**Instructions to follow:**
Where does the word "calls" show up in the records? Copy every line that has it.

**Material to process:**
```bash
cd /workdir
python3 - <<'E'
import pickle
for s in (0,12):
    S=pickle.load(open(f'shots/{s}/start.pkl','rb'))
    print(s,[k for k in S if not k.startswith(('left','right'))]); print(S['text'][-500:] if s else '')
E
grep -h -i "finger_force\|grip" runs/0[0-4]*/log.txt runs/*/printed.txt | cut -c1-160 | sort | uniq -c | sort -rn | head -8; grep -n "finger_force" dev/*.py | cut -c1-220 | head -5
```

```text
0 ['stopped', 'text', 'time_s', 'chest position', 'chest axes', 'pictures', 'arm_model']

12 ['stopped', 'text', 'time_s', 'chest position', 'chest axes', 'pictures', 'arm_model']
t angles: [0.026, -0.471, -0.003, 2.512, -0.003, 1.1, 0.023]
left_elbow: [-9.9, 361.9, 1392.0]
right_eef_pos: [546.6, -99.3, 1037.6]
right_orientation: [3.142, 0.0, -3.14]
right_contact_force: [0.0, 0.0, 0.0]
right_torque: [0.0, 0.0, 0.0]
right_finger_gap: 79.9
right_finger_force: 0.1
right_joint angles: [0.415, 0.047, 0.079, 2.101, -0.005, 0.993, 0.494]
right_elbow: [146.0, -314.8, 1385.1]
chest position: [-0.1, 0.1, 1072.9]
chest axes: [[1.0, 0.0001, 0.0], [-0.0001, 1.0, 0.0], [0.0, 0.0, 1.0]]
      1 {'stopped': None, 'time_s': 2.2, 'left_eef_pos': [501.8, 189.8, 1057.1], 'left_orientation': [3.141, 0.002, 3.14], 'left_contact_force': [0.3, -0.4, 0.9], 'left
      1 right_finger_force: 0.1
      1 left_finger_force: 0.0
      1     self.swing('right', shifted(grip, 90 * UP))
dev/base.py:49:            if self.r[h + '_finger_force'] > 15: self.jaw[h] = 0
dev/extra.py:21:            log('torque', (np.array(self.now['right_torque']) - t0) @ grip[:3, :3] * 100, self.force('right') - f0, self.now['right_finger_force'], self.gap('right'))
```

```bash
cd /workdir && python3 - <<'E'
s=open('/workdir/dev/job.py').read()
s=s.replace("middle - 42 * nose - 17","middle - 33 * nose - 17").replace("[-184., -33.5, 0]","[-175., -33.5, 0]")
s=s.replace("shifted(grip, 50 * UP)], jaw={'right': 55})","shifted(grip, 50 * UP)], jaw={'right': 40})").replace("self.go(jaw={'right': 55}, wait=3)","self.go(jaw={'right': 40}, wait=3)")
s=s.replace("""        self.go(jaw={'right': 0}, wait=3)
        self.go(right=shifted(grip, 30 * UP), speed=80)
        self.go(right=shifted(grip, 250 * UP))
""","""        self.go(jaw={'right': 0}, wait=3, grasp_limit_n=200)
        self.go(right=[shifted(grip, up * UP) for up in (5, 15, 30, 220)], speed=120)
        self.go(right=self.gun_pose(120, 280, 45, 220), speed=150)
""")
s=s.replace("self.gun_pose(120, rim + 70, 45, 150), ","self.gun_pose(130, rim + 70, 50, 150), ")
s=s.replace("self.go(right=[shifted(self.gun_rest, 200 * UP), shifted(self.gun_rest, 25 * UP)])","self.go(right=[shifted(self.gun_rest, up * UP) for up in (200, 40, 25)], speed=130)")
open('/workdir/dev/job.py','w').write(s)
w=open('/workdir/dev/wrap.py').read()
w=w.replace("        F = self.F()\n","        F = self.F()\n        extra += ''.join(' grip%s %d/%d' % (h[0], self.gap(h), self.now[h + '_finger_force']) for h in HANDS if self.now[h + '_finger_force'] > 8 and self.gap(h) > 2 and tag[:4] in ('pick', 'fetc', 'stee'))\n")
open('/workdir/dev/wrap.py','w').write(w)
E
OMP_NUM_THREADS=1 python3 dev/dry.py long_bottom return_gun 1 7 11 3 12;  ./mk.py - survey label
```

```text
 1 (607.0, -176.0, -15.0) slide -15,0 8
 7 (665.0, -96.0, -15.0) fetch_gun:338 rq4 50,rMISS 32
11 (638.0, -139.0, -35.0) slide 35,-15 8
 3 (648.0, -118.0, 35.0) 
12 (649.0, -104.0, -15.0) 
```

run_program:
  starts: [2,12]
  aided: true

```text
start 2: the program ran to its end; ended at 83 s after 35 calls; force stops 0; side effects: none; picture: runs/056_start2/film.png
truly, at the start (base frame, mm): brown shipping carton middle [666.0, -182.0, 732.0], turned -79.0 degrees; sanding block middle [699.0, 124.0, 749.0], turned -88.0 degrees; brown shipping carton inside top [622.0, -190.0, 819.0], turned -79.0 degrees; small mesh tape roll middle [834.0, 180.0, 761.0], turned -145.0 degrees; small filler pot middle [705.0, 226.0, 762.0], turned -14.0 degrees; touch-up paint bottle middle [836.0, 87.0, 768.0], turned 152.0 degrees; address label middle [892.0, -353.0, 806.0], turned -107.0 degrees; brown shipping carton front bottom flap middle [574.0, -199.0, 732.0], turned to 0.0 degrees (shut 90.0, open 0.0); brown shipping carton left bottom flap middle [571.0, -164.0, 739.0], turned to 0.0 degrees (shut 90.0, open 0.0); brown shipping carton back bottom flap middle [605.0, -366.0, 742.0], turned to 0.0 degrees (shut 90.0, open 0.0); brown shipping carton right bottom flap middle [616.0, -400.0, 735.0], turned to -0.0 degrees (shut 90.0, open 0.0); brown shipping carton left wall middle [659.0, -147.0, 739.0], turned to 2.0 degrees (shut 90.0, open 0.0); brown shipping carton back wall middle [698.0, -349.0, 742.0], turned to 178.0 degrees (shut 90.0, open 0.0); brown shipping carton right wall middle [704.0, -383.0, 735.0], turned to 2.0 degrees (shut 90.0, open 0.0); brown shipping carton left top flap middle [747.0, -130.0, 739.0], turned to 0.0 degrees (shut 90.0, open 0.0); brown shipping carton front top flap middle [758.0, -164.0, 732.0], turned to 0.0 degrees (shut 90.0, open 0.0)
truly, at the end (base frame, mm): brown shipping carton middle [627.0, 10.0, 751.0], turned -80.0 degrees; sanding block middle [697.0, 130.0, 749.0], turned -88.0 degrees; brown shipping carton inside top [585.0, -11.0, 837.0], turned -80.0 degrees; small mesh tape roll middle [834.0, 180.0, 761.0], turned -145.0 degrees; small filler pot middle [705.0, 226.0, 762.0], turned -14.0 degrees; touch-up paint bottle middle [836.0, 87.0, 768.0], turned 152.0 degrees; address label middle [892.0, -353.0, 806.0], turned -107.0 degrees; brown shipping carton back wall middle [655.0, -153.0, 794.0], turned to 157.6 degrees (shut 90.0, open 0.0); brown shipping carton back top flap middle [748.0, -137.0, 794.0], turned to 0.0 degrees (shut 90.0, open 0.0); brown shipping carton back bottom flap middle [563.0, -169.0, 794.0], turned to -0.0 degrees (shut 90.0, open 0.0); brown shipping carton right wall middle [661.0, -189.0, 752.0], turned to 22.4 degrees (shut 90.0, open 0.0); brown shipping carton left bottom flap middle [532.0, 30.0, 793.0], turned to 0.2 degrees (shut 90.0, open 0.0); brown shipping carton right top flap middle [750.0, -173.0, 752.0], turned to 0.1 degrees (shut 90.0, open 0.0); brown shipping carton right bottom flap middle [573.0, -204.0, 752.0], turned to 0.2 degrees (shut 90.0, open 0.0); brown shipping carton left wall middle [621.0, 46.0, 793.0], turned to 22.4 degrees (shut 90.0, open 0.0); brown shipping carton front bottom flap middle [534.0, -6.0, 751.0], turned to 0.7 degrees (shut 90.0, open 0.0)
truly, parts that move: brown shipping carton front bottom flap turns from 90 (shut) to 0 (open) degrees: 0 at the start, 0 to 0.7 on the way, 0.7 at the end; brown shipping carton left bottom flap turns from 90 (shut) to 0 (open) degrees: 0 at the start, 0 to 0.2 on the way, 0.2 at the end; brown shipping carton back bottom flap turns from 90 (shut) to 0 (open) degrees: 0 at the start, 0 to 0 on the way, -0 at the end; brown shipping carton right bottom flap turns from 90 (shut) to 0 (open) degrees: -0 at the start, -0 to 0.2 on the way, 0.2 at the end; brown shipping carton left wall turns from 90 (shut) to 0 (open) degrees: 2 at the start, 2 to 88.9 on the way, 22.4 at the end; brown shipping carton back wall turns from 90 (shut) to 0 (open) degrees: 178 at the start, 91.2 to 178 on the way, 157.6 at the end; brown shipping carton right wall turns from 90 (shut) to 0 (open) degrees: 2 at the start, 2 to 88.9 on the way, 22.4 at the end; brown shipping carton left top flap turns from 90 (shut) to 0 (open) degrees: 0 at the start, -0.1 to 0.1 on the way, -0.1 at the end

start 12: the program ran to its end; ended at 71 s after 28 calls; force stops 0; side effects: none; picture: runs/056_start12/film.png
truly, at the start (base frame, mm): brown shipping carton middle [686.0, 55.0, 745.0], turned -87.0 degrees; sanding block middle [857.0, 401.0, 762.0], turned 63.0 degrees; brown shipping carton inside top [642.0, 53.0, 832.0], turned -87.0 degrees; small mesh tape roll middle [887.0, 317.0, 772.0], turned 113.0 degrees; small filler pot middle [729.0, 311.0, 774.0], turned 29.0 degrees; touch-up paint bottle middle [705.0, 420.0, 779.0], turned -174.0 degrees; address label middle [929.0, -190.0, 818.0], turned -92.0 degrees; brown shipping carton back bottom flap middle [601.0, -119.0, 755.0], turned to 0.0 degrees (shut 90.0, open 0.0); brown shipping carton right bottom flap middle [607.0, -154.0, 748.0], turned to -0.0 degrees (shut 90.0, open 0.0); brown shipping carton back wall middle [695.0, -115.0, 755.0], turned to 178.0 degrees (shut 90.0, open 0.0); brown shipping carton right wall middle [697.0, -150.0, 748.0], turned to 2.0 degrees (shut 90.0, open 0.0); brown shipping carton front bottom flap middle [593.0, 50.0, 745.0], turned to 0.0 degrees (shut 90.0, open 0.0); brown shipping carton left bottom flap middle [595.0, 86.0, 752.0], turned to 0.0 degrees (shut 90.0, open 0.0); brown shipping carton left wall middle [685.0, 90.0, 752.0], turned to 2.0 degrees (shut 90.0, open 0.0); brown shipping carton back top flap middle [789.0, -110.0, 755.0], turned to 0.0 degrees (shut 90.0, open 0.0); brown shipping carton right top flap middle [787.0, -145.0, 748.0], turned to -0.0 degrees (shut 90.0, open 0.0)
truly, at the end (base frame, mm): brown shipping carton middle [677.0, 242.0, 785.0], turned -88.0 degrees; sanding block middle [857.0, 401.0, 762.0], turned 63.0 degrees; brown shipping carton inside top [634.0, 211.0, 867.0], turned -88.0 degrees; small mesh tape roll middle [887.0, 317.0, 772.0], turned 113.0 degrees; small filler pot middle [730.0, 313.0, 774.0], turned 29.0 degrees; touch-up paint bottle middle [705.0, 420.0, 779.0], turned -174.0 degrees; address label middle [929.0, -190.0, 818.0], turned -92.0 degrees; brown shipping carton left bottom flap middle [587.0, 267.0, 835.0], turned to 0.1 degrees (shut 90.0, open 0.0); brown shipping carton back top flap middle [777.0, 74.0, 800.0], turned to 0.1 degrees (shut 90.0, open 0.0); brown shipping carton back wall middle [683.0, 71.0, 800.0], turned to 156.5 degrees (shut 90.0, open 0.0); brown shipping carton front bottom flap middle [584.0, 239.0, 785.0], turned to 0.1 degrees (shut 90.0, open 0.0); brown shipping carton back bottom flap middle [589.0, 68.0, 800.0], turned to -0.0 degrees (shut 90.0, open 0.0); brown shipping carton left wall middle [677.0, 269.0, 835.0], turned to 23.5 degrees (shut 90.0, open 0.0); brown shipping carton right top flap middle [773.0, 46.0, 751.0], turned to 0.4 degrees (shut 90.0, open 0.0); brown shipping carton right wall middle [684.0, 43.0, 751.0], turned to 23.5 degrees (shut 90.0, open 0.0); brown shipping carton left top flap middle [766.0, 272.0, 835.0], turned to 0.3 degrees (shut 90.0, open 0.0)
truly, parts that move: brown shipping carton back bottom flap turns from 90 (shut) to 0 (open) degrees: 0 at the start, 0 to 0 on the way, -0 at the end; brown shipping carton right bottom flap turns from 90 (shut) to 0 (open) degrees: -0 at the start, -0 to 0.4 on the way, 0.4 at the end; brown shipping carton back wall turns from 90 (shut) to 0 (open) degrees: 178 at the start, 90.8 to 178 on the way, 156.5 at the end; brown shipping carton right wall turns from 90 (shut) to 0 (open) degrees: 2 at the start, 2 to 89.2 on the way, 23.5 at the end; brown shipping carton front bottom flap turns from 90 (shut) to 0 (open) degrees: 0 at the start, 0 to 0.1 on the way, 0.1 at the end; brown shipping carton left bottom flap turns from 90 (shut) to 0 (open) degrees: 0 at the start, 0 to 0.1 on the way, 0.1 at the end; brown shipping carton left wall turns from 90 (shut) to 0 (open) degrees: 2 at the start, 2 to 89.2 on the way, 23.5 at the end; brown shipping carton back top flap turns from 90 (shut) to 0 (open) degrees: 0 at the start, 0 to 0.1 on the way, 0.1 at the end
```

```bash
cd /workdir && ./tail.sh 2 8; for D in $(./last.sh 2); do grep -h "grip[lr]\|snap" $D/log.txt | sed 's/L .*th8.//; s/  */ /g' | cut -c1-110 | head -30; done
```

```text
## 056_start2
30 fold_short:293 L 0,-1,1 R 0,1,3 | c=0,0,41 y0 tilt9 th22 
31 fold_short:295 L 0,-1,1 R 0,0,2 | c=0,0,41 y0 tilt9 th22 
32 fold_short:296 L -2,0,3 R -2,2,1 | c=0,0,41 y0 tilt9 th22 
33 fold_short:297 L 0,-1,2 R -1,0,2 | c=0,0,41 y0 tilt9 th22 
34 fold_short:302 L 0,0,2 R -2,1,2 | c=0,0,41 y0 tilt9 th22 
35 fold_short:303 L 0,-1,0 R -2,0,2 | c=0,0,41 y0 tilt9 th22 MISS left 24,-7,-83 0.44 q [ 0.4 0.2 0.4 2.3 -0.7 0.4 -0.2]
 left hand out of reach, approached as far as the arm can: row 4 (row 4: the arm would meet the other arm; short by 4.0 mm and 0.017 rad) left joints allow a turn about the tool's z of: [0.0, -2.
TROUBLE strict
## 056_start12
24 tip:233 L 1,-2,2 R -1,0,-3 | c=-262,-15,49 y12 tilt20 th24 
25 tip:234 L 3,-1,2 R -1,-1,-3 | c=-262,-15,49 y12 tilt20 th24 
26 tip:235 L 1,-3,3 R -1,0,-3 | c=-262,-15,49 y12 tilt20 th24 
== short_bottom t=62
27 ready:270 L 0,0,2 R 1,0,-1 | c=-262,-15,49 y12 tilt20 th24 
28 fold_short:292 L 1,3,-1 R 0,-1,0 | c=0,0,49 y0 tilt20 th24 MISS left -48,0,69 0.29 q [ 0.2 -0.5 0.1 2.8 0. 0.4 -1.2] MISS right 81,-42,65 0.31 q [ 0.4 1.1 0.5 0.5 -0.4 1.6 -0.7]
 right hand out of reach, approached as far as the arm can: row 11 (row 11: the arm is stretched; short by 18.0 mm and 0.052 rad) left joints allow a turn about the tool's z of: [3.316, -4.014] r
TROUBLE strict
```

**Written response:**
start 2: the program ran to its end; ended at 83 s after 35 calls; force stops 0; side effects: none; picture: runs/056_start2/film.png
start 12: the program ran to its end; ended at 71 s after 28 calls; force stops 0; side effects: none; picture: runs/056_start12/film.png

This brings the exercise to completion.